I told a publicist ages ago that I'd write about the Minneapolis company she represents, BluDot. Founded a few years back by a trio of Williams grads to "make attractive furniture that doesn't cost an arm and a leg," BluDot has gotten a lot of press since their furniture showed up in Chandler and Joey's living room on Friends. Their line recently arrived at the Western Avenue high-end furniture store Kasala.

I never got around to writing about BluDot, mostly because I kept thinking about how cheap, good design can now be found just about everywhere other than Western Avenue. I'm not just thinking about Ikea, that haven for bickering aspirational couples who paw the $800 couches before leaving with a hundred dollars worth of cocktail shakers, pepper mills, and candles; I have Target in mind. Target has been on a good taste rampage lately, replacing its cheap, overdecorated "Country Living" look with fun, modern stuff in bright colors.

In January, Target got a lot of press by signing architect/designer Michael Graves to design a line for the stores, starting with kitchenware, which Graves designed with great success for Alessi in the '80s (that bird-whistle tea kettle is his). One article featured Graves walking around a Target store mocking various objects in stock there. But if anything, Target's doing Graves a favor by allowing his fun, spottily functional products to stand next to its great in-store line Furio and the bright new stuff Rubbermaid's doing with plastic.

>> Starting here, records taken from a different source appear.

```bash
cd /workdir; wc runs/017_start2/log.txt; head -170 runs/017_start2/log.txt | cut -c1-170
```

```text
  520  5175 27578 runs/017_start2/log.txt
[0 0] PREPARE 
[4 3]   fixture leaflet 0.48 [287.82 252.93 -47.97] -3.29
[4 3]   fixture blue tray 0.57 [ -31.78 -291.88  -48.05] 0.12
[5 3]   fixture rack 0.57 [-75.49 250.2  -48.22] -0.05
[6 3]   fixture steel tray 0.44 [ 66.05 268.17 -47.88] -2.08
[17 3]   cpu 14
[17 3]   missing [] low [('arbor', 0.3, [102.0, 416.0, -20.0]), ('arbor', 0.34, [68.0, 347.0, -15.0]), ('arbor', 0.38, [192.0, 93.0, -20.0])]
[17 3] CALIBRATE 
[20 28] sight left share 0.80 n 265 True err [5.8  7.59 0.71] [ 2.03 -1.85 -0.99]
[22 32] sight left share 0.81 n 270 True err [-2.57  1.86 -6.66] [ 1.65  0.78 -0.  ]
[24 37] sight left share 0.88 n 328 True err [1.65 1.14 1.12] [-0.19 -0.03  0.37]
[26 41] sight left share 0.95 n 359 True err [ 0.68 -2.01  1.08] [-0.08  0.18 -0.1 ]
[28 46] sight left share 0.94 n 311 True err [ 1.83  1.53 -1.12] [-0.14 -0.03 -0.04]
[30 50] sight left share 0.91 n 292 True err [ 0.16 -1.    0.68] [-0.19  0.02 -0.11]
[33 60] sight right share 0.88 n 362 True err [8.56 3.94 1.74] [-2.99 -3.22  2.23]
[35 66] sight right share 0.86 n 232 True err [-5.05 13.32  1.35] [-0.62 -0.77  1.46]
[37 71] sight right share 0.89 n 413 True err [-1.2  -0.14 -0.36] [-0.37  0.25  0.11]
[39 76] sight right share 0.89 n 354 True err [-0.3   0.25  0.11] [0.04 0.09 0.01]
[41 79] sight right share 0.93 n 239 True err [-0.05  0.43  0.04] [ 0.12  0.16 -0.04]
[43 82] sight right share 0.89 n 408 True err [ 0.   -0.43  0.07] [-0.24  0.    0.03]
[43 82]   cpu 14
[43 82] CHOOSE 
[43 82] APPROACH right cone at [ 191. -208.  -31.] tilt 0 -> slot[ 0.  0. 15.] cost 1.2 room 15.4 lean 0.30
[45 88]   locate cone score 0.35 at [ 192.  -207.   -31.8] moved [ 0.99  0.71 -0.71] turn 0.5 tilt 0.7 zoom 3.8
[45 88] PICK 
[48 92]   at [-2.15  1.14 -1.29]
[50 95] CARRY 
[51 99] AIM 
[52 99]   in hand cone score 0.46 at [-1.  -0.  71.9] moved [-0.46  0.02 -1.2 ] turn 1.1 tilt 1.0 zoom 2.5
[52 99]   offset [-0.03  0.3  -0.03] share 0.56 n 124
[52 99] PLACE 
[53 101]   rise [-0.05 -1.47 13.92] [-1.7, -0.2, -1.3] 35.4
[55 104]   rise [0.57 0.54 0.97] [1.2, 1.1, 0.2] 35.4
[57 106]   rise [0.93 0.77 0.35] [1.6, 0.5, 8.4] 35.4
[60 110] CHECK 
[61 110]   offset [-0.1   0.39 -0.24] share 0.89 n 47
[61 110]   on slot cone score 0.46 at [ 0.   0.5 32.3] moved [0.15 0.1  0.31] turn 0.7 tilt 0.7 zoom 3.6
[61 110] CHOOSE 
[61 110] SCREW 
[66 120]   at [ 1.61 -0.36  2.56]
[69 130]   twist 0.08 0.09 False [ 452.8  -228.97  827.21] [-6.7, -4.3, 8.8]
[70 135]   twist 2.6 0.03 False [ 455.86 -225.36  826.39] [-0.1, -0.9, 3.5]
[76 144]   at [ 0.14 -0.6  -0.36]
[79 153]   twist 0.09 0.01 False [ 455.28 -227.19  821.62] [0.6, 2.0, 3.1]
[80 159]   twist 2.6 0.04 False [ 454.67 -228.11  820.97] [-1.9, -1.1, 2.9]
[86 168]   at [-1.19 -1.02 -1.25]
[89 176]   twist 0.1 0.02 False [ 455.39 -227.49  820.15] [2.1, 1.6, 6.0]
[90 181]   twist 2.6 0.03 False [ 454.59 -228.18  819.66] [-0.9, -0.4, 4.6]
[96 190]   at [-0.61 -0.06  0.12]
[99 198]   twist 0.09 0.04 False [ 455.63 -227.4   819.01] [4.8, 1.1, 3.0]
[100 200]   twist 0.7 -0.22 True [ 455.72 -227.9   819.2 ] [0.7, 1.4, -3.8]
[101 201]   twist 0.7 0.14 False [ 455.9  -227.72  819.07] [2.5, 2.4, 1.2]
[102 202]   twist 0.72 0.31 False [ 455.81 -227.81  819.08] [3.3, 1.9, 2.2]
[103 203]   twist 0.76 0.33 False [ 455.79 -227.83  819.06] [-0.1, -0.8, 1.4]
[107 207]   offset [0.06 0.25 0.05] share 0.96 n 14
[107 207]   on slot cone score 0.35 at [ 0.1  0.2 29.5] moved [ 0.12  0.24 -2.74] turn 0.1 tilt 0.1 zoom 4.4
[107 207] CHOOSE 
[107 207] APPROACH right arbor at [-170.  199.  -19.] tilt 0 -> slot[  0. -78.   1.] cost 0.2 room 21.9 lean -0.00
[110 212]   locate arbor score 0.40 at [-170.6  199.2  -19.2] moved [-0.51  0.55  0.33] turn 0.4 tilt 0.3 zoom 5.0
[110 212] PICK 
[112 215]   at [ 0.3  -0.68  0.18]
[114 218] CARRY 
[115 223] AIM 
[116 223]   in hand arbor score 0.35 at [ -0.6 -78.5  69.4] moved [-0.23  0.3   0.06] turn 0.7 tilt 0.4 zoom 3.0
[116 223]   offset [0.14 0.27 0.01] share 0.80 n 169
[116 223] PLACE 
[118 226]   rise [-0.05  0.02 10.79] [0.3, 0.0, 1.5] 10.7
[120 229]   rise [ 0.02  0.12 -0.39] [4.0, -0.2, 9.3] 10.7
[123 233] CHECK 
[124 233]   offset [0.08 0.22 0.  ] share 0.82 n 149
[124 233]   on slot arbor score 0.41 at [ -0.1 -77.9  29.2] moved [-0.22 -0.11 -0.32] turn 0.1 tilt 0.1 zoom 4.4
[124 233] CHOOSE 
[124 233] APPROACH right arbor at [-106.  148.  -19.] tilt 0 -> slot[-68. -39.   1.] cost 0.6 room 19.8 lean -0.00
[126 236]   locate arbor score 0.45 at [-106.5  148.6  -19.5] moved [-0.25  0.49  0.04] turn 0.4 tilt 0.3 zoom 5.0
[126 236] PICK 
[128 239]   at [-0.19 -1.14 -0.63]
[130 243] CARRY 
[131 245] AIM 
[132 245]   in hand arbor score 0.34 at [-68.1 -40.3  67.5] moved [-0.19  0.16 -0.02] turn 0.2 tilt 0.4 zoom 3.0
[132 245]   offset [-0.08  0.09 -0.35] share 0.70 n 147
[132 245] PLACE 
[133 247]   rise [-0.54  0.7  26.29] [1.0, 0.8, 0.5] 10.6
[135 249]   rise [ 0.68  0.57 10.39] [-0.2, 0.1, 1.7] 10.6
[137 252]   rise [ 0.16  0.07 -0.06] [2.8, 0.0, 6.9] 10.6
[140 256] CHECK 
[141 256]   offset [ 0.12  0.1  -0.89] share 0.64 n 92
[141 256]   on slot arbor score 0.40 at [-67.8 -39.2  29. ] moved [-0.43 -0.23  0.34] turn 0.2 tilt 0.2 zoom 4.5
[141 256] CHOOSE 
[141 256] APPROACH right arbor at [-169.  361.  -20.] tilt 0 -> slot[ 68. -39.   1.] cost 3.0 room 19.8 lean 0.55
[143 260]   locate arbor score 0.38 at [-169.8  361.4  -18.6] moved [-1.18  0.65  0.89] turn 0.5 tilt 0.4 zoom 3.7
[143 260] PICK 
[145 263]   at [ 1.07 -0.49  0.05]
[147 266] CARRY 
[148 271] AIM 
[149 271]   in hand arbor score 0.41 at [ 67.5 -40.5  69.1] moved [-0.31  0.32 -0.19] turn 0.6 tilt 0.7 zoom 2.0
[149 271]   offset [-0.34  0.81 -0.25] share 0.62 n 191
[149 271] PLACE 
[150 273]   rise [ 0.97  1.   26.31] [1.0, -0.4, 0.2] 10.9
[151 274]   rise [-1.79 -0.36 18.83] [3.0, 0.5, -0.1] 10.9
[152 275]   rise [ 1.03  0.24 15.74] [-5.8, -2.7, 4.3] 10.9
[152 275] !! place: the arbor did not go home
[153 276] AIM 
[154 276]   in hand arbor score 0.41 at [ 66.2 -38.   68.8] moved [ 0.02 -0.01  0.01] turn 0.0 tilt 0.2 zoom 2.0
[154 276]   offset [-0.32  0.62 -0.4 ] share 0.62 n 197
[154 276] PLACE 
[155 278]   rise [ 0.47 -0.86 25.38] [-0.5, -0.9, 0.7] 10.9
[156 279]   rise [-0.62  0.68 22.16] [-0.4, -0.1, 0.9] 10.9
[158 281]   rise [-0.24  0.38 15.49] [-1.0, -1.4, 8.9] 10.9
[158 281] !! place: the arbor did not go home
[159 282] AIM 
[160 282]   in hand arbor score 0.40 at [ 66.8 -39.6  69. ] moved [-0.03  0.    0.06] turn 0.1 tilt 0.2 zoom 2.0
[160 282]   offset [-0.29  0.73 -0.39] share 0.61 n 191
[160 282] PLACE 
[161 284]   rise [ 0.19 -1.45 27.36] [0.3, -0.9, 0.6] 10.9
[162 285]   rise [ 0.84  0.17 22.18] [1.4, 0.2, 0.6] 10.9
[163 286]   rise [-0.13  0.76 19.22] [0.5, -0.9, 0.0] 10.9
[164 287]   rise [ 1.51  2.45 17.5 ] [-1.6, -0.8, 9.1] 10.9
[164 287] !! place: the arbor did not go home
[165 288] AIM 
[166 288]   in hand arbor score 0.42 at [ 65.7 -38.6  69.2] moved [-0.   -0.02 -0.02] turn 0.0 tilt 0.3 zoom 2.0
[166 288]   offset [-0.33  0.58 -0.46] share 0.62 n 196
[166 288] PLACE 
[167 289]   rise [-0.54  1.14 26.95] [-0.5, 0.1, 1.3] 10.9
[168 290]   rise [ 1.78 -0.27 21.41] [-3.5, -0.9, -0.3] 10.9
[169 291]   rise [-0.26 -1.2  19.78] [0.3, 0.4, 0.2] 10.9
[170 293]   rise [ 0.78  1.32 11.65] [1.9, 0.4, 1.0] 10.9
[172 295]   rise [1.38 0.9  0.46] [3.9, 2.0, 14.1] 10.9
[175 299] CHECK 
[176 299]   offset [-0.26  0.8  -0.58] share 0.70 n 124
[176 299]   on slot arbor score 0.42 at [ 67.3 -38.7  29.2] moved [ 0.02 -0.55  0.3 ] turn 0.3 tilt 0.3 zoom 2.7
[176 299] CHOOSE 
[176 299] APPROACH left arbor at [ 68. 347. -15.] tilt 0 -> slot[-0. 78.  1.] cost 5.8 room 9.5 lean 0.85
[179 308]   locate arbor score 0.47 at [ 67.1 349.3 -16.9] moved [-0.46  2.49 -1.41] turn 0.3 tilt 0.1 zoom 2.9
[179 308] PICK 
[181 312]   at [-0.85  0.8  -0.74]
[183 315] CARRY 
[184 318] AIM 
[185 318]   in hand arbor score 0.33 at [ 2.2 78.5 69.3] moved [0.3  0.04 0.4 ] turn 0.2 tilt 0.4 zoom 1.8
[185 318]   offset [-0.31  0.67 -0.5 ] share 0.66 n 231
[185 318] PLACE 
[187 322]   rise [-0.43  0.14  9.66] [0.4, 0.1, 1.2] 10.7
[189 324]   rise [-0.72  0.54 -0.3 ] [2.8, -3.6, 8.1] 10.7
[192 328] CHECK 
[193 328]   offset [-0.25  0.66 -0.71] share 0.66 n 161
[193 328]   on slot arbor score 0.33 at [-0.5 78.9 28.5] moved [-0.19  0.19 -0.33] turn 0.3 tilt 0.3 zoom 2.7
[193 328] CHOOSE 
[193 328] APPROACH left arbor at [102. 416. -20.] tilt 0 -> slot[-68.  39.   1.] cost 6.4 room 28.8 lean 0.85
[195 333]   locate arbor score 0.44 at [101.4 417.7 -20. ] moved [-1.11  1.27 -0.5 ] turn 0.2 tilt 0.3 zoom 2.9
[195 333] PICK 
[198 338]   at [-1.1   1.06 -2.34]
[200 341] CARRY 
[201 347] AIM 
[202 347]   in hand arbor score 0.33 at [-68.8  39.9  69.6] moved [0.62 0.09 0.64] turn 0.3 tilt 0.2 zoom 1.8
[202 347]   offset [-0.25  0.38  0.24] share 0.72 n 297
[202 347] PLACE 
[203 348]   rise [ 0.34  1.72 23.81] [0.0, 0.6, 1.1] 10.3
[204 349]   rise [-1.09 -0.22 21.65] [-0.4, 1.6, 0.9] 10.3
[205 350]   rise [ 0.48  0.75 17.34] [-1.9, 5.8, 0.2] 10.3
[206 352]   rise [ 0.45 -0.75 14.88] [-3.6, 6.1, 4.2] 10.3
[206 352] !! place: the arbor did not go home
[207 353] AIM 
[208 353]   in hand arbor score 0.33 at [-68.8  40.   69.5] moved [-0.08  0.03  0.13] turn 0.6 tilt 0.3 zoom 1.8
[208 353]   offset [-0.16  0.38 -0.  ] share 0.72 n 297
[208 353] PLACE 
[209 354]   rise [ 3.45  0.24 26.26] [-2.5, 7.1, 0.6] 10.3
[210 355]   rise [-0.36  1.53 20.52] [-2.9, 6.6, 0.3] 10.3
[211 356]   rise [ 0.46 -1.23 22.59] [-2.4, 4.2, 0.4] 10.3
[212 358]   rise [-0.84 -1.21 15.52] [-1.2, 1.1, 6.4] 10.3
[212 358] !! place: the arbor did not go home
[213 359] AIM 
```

Target even sells decent, super-cheap furniture. Let's compare prices, using the freestanding shelving unit as our example. The granddaddy of the form is the Eames Storage Unit, an inarguably beautiful set of rectangular boxes, four high and two wide, with varied surfaces and backs: drawers, wire backs, dimpled plywood sliding panels, open backs, in red and blue and wood paneling. It costs $3,175. BluDot has a less creatively designed version of the object for $1,600. Target recently began selling a three-by-three storage tower, on casters, lovely except for its faux-wood-grain finish, for a mere $130. I don't normally consider myself a populist, but when the difference between great design and okay design adds up to $3,045, my allegiance is with the masses.

* * *

Another thing I've been sitting on is the new Prince CD single, featuring six remixes of his 1982 paean to dancing in the face of the apocalypse, "1999." I'm happy to see the Artist boost his flagging record sales with a cash-in like this, but I haven't been able to get through the whole CD. The main remix, touted as "the new master," is fine despite a curious Cuban interlude; it's the second track, where actress Rosario Dawson delivers a minute-long consciousness-raising talk over the intro to "Little Red Corvette," that has me running to the CD changer, thus robbing myself of the techno, house, and "acapella" remixes further along. "There's as many black males and Latinos in jail as there are on the streets, okay?" Dawson forthrightly declares, mangling that statistical nugget so badly that I can no longer remember what the original line was... "as many black men in jail as in college," maybe? Whatever its original wording, or accuracy, this little factoid is quickly becoming the "domestic violence incidents double [or was it triple?] on Super Bowl Sunday" of the new millennium.